Going to 'Sound City'
Mar 1, 2013 9:00 AM, Mix, By Barbara Schultz
Dave Grohl Honors the Studio, Console That Helped Launch His Career
Brown set up dozens of mics, to cover the ever-changing musical lineup. “The brief from Dave was, ‘Be ready for anything,’” he says. “We knew we wouldn’t be able to spend a ton of time getting sounds, so it became about creating a one-size-fits-all system. We had a drum kit miked, tuned and ready to set levels as soon as anyone picked up a pair of sticks; we had a bass cabinet miked and ready; we had four guitar stations with mics routed to tape and ready to slot in whatever amp we wanted; we had four live vocal mics; we made provisions for keyboards, ready to patch, and so on.”
In the preamp department: “The Sound City console took care of drum, bass and guitar recording; an extra 8-channel lunchbox of Neve 1073s took care of the vocals and acoustic guitar; and 16 channels of Pat Schneider custom preamps took care of keyboards and percussion,” Brown explains. “We also had a full backline rig in the live room with Ian Beveridge on hand to mix monitors, and a slew of Mackie headphone mixers waiting for balances to be dialed in if that was the preferred method of monitoring. We tried to be all things to all men and women.”
Brown miked live vocals with Shure Beta 58s. He says that, with wedge monitors in the room, he appreciated the 58s’ tight pickup pattern. “Those would go through a 1073 pre/EQ,” he says, “and then get compressed to tape using an Empirical Labs Distressor; I like that you can smash a vocal with it without it getting too sibilant.” For re-recording or overdubbing vocals, Brown says he would switch to a Bock 251 mic, also through a 1073 and to another Distressor or UREI Blackface 1176.

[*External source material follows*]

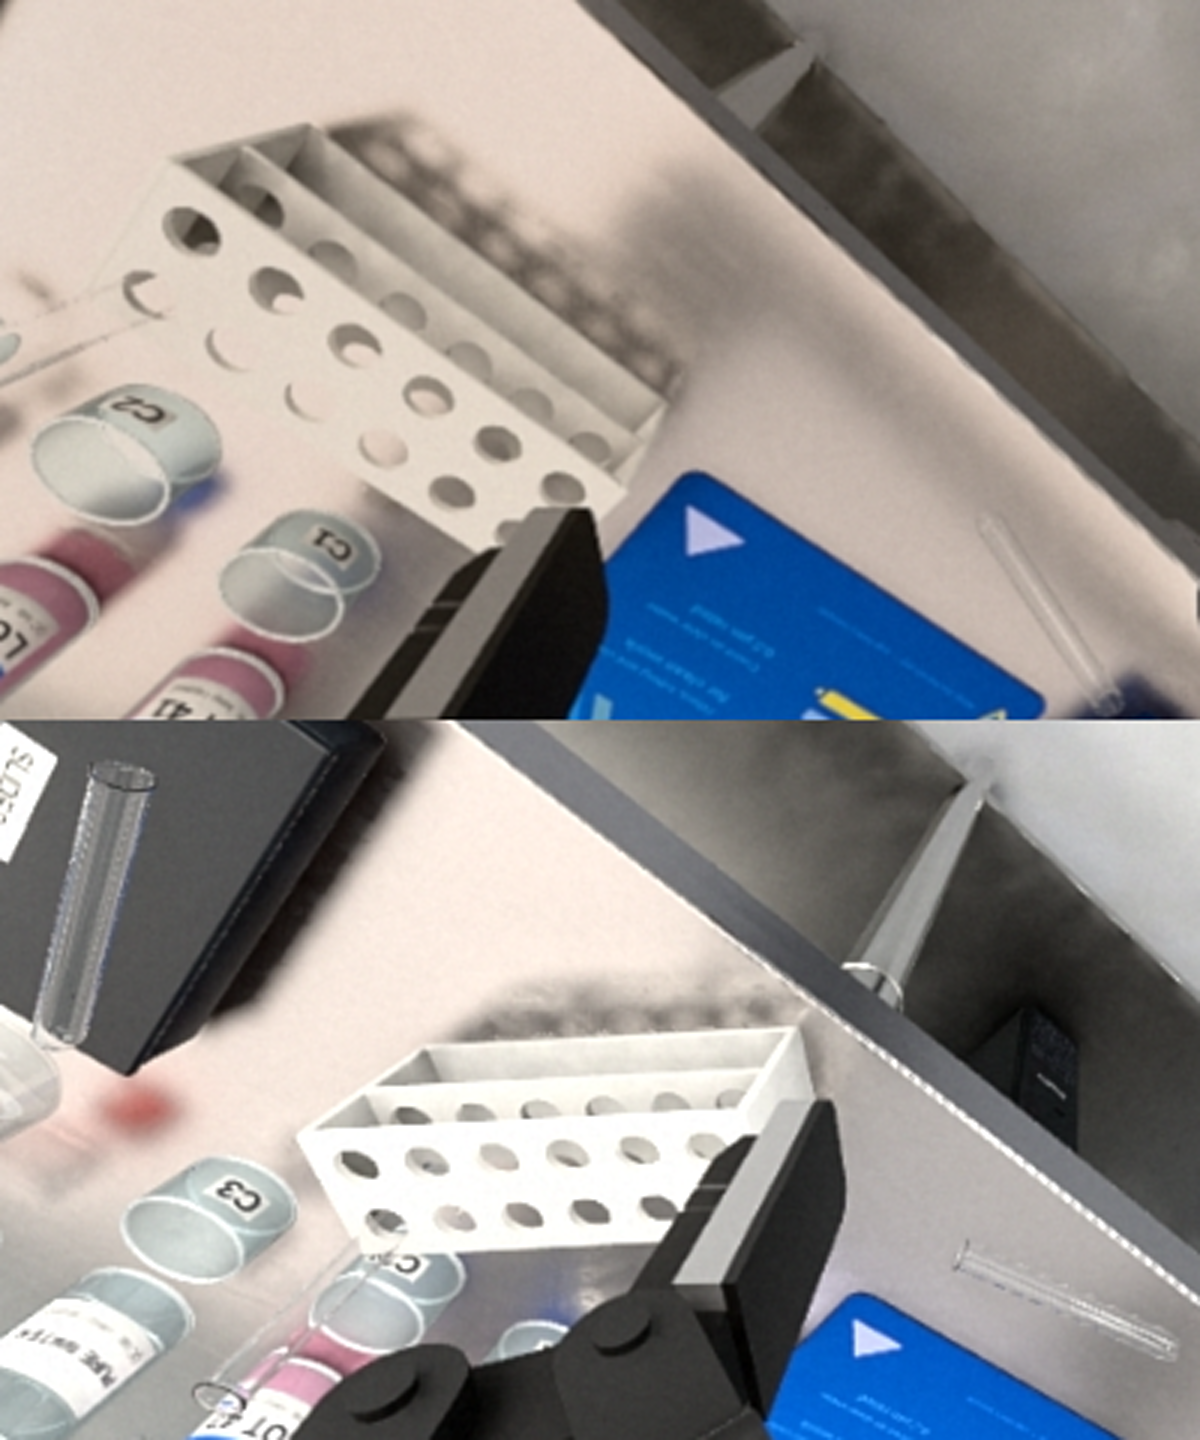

To capture the multitude of electric guitars, Brown says, “I like pairing a condenser with a ribbon; you have two very different, and two very complementary, sounds to blend, regardless of whether you need an amp to sit above or in a track. Two amp stations had a Josephson E22 and Royer R121 each; the third had a pair of Butch Vig’s RCA BK5 ribbons to cover harsher-sounding amps; the fourth, a pair of Shure SM57s. I also had a Sennheiser 421 on hand in case I wanted a more scooped tone. All of these mics were handled by the console preamps, and they would get some light limiting on their way to tape using UA LA3As.”

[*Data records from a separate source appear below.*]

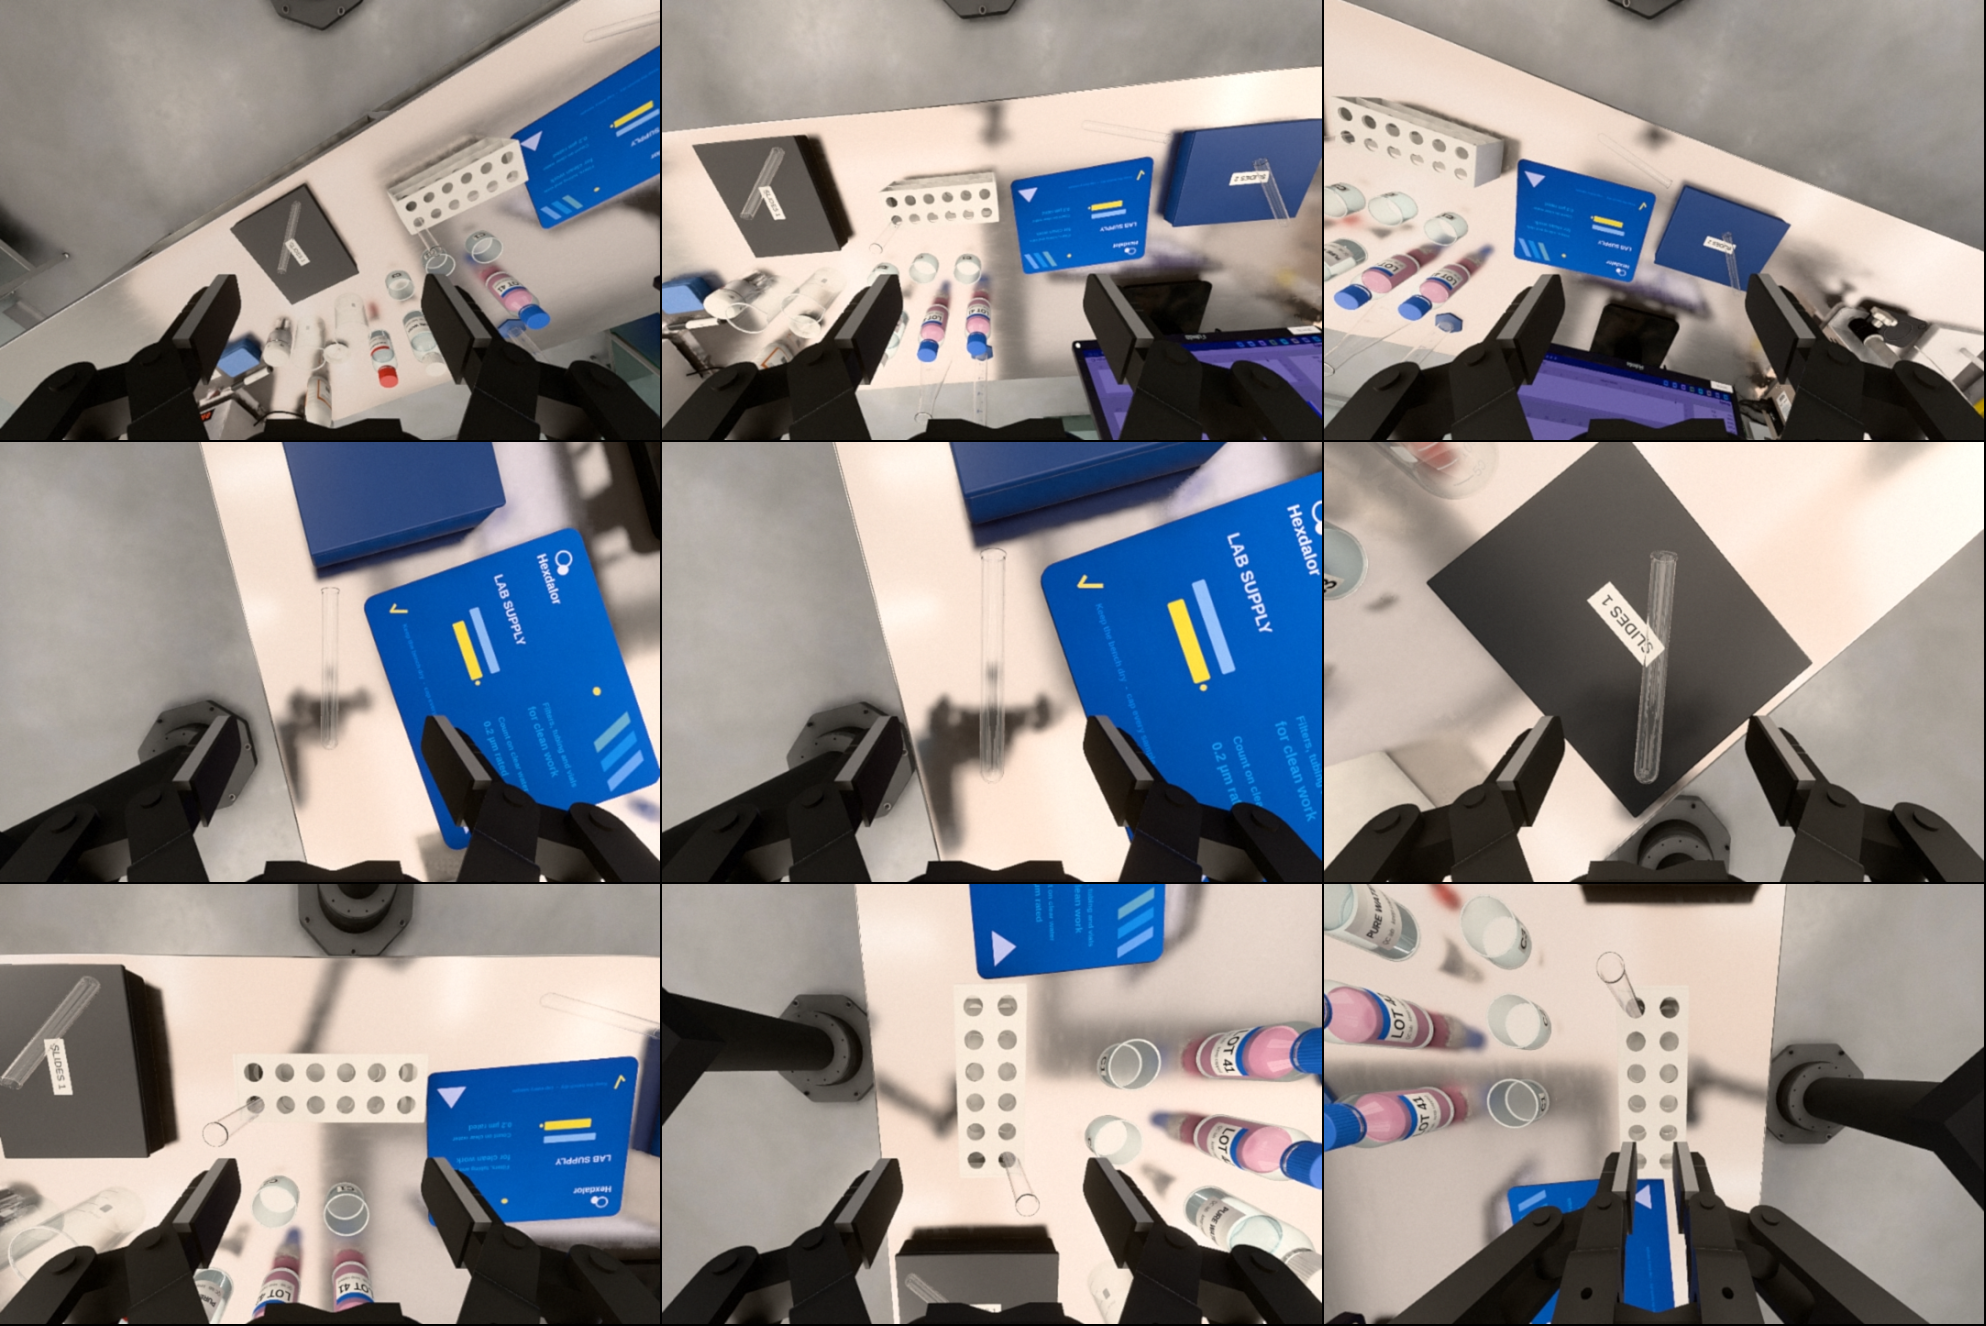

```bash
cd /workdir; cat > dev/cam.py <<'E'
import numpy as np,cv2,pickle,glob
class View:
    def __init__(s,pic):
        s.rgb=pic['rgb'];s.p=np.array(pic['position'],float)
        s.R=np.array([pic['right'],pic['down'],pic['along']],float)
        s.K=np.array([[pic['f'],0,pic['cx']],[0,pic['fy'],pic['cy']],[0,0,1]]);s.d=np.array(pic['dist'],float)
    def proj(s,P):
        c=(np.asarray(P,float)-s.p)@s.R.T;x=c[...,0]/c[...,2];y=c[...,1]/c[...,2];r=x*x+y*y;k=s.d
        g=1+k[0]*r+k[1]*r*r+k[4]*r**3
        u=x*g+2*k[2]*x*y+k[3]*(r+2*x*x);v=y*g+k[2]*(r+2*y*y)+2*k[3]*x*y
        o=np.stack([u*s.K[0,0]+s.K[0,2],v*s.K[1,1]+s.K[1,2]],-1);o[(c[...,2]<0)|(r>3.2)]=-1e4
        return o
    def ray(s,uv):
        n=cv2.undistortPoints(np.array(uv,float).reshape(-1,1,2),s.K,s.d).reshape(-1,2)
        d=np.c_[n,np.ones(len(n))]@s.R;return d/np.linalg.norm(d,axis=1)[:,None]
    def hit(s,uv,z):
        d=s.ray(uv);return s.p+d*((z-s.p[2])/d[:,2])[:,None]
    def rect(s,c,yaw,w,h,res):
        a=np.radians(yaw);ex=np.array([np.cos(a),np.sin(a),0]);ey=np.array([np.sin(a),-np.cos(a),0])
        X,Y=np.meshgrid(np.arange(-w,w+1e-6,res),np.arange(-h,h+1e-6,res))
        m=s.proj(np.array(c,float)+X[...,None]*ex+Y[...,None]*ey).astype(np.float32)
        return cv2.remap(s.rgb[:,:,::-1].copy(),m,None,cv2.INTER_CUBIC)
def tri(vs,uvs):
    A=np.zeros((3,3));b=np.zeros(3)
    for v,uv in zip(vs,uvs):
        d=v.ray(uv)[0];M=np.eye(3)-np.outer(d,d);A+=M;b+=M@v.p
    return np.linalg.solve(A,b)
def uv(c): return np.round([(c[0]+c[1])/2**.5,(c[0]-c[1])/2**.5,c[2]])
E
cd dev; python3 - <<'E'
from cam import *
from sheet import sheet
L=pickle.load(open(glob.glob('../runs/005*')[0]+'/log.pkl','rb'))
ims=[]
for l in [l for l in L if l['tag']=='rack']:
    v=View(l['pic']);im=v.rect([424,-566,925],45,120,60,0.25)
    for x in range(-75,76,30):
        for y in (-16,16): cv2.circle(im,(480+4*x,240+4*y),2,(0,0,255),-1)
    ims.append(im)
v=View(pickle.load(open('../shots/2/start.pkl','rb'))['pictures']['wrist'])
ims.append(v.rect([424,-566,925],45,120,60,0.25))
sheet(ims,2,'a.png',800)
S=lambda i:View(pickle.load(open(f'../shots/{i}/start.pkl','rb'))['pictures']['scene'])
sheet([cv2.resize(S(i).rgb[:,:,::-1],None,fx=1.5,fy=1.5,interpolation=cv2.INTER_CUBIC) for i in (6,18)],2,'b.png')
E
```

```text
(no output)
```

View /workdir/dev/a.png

As would be expected of the talent roster on this project, the soundtrack recordings rock hard, with a lot of spontaneity and heart. “The McCartney/Nirvana session was a highlight for all of us; not just in a career sense, but in a life sense,” Brown says when asked about memorable moments. “How many people do you know who can tell their children they were in the room when the Mozart of our generation wrote a song?”

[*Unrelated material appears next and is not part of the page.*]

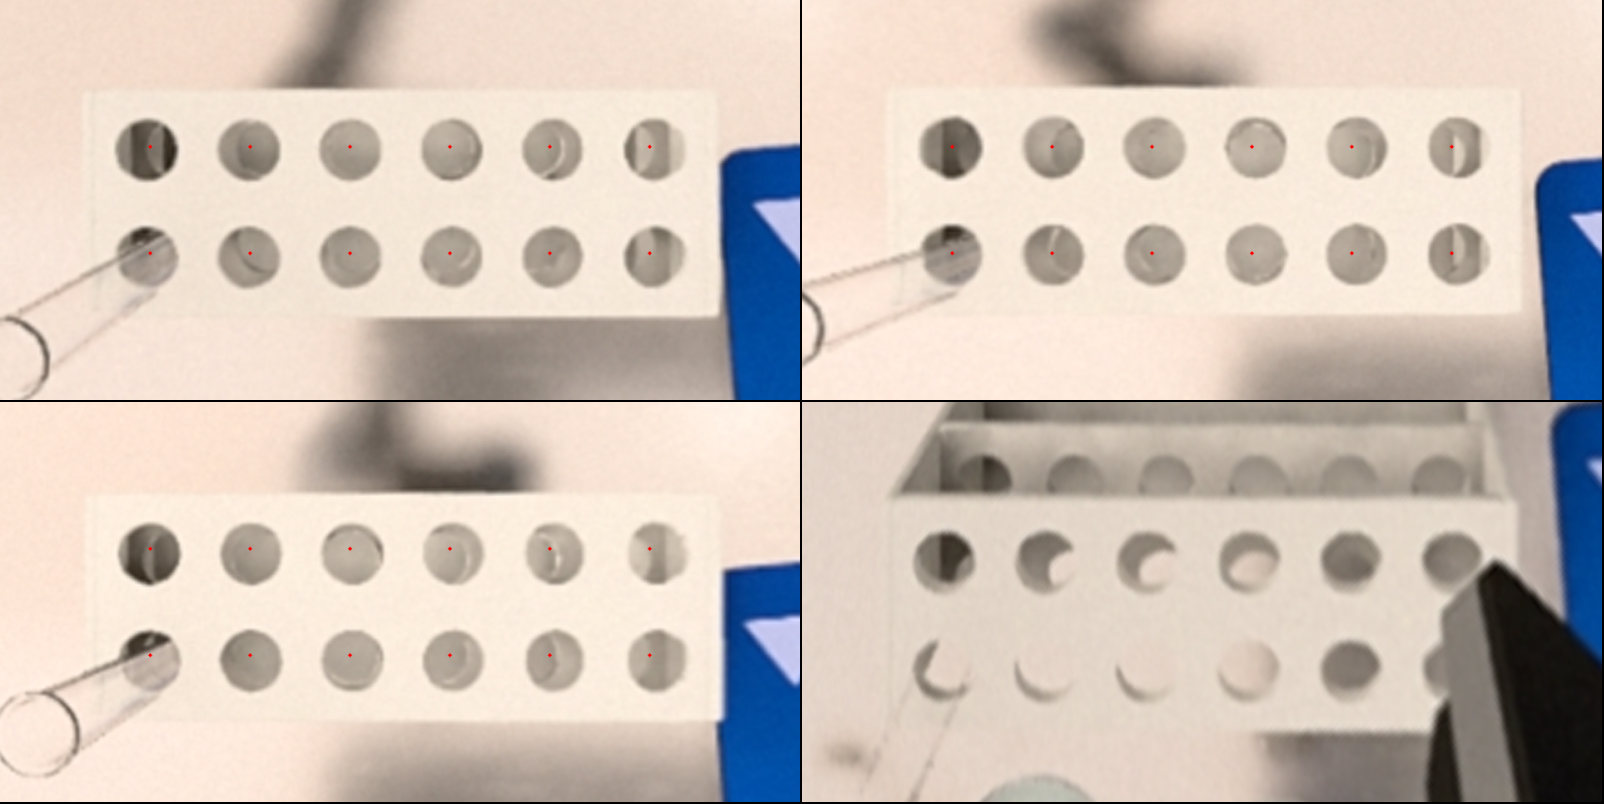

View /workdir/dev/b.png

However, Grohl points out in the film that, to him, almost as important as the human element is the unsung hero of these sessions and so many others: the Neve 8028 console that Tom Skeeter paid twice the price of his own house for in 1972. Obtaining the Sound City Neve must have been bittersweet for Grohl; he’s one of many musicians who found it hard to say good-bye to the studio. But as long as he’s got that board, Sound City lives, in a way.
“I think they knew I wasn’t going to bubble-wrap it and stick it in a warehouse,” Grohl says in Sound City. “I was going to f--king use it. A lot.”